In fairness to those who claim that the sonnets cannot possibly contain consistent source material in the life of a real person, they certainly don't find any resonance in the life of 'Mr Shakspere' of Stratford. What of the Earl of Oxford? Once again the parallels are quite extraordinary. His relationship with the Earl of Southampton fits very precisely the tone and content of those sonnets addressed to him (even orthodox Stratfordians mostly acknowledge Southampton as 'Mr W.H.') The idea of a poor poet urging his noble patron to; 'Make thee another self, for love of me' is absurd. These sonnets were, as Sobran demonstrates ably and repeatedly, addressed to one of equal rank.
Sonnet 125 describes the poet as having 'borne the canopy' - it is a matter of historical record that Oxford would have carried the royal canopy of both Elizabeth and James I.
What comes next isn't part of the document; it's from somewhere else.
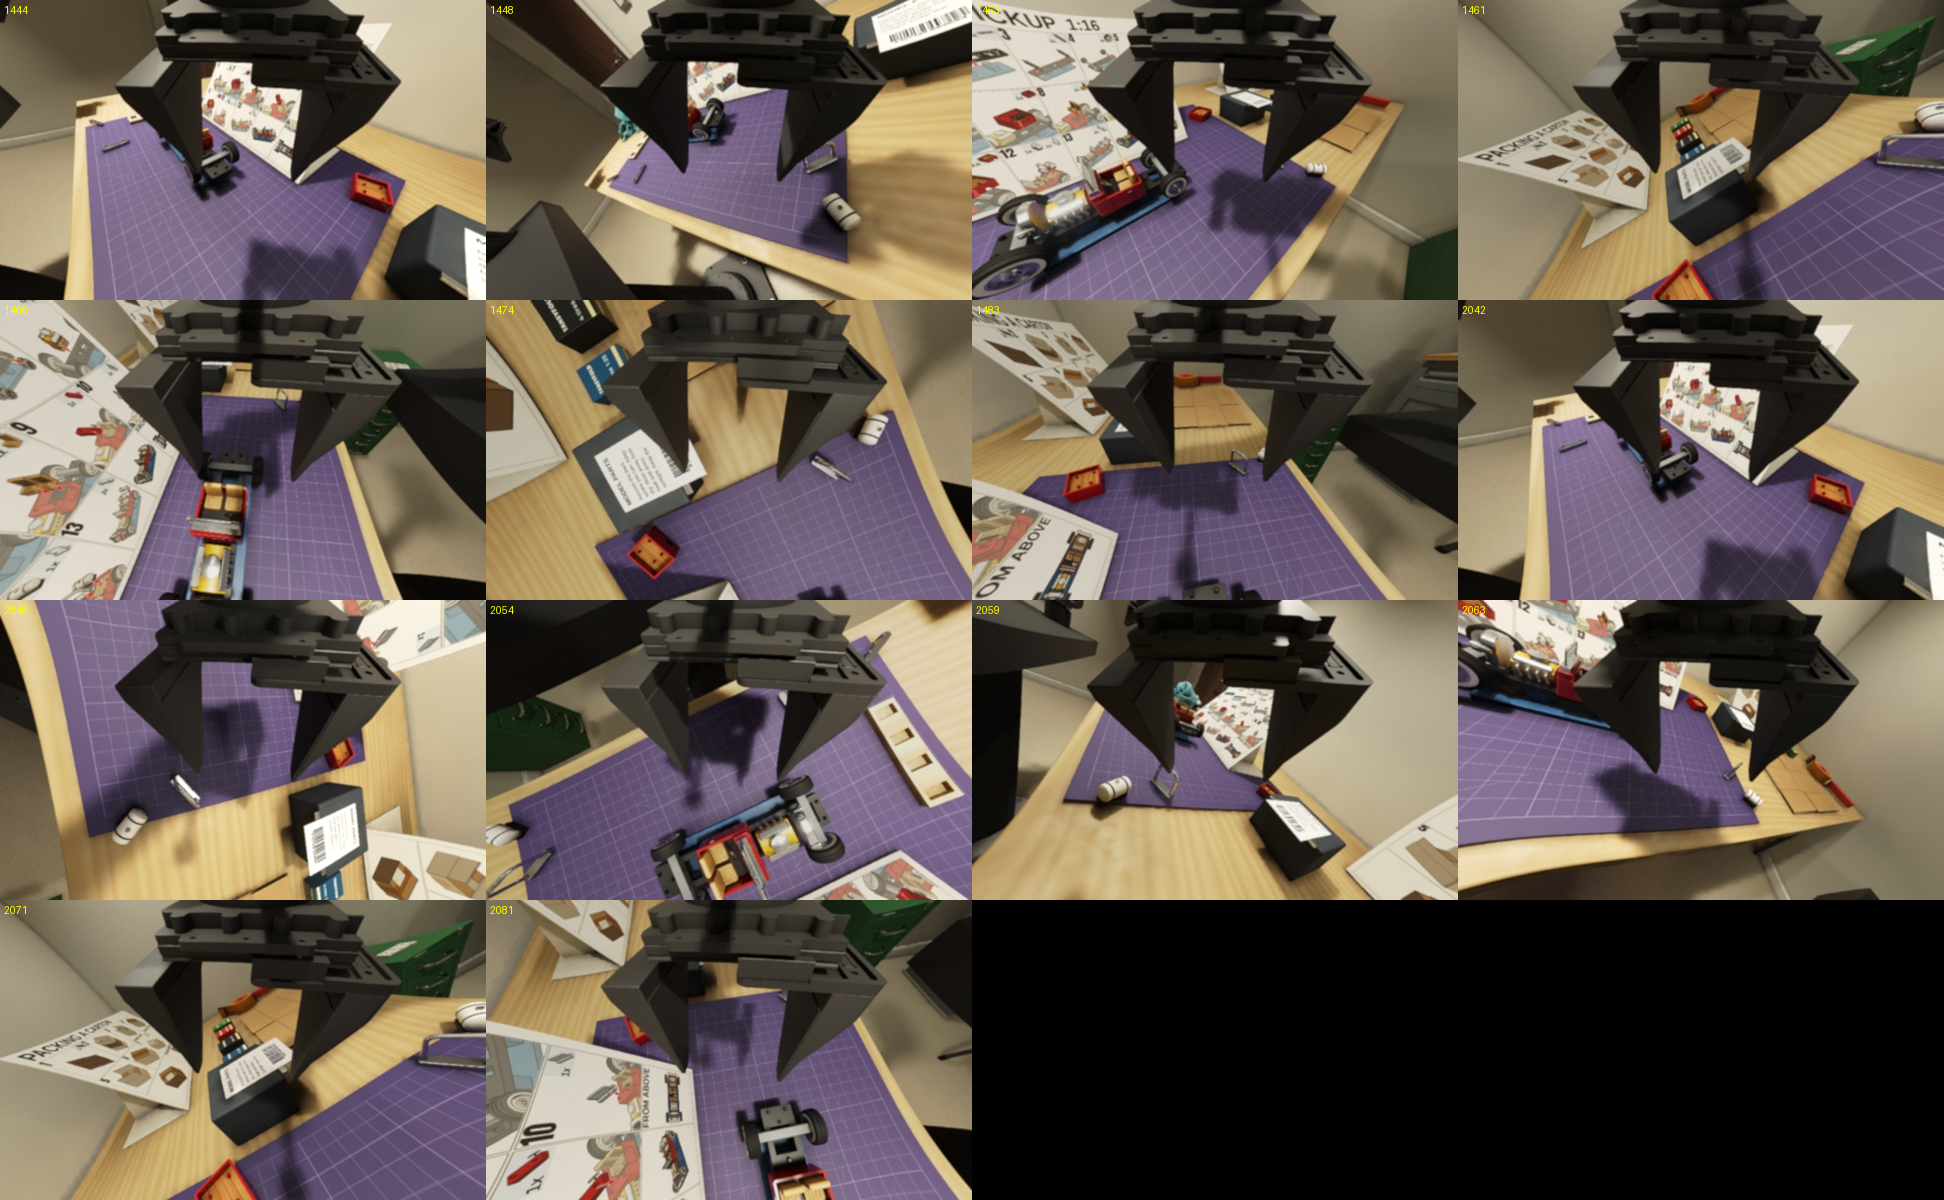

'Alias Shakespeare' is a book which deserves to be read whatever opinion one may hold regarding the authorship question. It is highly entertaining yet meticulously researched, iconoclastic but always reasonable. 'Is it not just another conspiracy theory?' You may ask. Maybe, but in this case a 400 year old conspiracy to 'conceal and protect' the true author of Shakespeare's works, or, a conspiracy of academic inflexibility in the face of growing evidence? Read and see.